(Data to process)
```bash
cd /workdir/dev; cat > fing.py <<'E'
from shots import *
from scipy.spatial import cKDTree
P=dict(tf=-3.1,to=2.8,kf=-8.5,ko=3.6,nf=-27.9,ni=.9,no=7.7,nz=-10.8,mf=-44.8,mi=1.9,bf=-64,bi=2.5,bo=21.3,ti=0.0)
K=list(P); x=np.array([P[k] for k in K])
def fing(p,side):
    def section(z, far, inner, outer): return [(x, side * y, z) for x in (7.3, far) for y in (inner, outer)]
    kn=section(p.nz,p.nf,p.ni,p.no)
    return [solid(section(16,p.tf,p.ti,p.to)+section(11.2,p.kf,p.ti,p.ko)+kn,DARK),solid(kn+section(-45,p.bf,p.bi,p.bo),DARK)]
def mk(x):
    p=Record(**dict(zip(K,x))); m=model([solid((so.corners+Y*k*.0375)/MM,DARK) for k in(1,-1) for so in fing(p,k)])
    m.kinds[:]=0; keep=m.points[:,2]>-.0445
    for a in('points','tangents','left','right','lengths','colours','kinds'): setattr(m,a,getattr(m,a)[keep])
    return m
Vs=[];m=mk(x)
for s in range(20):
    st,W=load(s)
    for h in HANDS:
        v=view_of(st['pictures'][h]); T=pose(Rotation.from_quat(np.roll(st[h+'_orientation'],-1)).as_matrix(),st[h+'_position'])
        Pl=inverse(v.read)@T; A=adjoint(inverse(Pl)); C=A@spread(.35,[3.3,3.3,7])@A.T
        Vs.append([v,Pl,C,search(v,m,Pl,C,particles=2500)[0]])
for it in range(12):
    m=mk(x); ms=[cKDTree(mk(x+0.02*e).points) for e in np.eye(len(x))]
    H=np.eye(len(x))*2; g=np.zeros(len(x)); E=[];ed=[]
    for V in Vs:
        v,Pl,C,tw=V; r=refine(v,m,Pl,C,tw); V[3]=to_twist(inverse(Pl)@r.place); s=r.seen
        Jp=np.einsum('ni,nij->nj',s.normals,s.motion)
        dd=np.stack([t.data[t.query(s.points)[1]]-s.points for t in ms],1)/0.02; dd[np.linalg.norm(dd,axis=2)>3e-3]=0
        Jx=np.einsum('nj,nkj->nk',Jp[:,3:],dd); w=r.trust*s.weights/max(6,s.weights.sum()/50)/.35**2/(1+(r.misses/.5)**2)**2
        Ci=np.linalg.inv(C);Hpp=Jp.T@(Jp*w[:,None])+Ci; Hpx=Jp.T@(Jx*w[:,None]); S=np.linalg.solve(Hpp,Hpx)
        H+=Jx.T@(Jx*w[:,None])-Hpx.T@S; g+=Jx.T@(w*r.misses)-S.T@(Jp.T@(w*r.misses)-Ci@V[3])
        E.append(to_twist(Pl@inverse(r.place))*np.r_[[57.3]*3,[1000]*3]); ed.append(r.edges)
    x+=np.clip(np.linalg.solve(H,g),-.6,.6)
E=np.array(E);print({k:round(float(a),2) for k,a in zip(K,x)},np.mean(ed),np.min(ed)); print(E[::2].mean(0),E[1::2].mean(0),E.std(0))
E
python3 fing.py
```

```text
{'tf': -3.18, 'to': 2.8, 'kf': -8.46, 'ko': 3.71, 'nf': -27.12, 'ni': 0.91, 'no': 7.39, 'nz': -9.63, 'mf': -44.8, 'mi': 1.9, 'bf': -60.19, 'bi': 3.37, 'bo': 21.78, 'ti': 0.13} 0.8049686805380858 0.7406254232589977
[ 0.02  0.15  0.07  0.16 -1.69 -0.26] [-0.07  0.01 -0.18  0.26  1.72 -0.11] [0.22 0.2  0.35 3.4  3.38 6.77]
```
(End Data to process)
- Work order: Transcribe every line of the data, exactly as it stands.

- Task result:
```bash
cd /workdir/dev; cat > fing.py <<'E'
from shots import *
from scipy.spatial import cKDTree
P=dict(tf=-3.1,to=2.8,kf=-8.5,ko=3.6,nf=-27.9,ni=.9,no=7.7,nz=-10.8,mf=-44.8,mi=1.9,bf=-64,bi=2.5,bo=21.3,ti=0.0)
K=list(P); x=np.array([P[k] for k in K])
def fing(p,side):
    def section(z, far, inner, outer): return [(x, side * y, z) for x in (7.3, far) for y in (inner, outer)]
    kn=section(p.nz,p.nf,p.ni,p.no)
    return [solid(section(16,p.tf,p.ti,p.to)+section(11.2,p.kf,p.ti,p.ko)+kn,DARK),solid(kn+section(-45,p.bf,p.bi,p.bo),DARK)]
def mk(x):
    p=Record(**dict(zip(K,x))); m=model([solid((so.corners+Y*k*.0375)/MM,DARK) for k in(1,-1) for so in fing(p,k)])
    m.kinds[:]=0; keep=m.points[:,2]>-.0445
    for a in('points','tangents','left','right','lengths','colours','kinds'): setattr(m,a,getattr(m,a)[keep])
    return m
Vs=[];m=mk(x)
for s in range(20):
    st,W=load(s)
    for h in HANDS:
        v=view_of(st['pictures'][h]); T=pose(Rotation.from_quat(np.roll(st[h+'_orientation'],-1)).as_matrix(),st[h+'_position'])
        Pl=inverse(v.read)@T; A=adjoint(inverse(Pl)); C=A@spread(.35,[3.3,3.3,7])@A.T
        Vs.append([v,Pl,C,search(v,m,Pl,C,particles=2500)[0]])
for it in range(12):
    m=mk(x); ms=[cKDTree(mk(x+0.02*e).points) for e in np.eye(len(x))]
    H=np.eye(len(x))*2; g=np.zeros(len(x)); E=[];ed=[]
    for V in Vs:
        v,Pl,C,tw=V; r=refine(v,m,Pl,C,tw); V[3]=to_twist(inverse(Pl)@r.place); s=r.seen
        Jp=np.einsum('ni,nij->nj',s.normals,s.motion)
        dd=np.stack([t.data[t.query(s.points)[1]]-s.points for t in ms],1)/0.02; dd[np.linalg.norm(dd,axis=2)>3e-3]=0
        Jx=np.einsum('nj,nkj->nk',Jp[:,3:],dd); w=r.trust*s.weights/max(6,s.weights.sum()/50)/.35**2/(1+(r.misses/.5)**2)**2
        Ci=np.linalg.inv(C);Hpp=Jp.T@(Jp*w[:,None])+Ci; Hpx=Jp.T@(Jx*w[:,None]); S=np.linalg.solve(Hpp,Hpx)
        H+=Jx.T@(Jx*w[:,None])-Hpx.T@S; g+=Jx.T@(w*r.misses)-S.T@(Jp.T@(w*r.misses)-Ci@V[3])
        E.append(to_twist(Pl@inverse(r.place))*np.r_[[57.3]*3,[1000]*3]); ed.append(r.edges)
    x+=np.clip(np.linalg.solve(H,g),-.6,.6)
E=np.array(E);print({k:round(float(a),2) for k,a in zip(K,x)},np.mean(ed),np.min(ed)); print(E[::2].mean(0),E[1::2].mean(0),E.std(0))
E
python3 fing.py
```

```text
{'tf': -3.18, 'to': 2.8, 'kf': -8.46, 'ko': 3.71, 'nf': -27.12, 'ni': 0.91, 'no': 7.39, 'nz': -9.63, 'mf': -44.8, 'mi': 1.9, 'bf': -60.19, 'bi': 3.37, 'bo': 21.78, 'ti': 0.13} 0.8049686805380858 0.7406254232589977
[ 0.02  0.15  0.07  0.16 -1.69 -0.26] [-0.07  0.01 -0.18  0.26  1.72 -0.11] [0.22 0.2  0.35 3.4  3.38 6.77]
```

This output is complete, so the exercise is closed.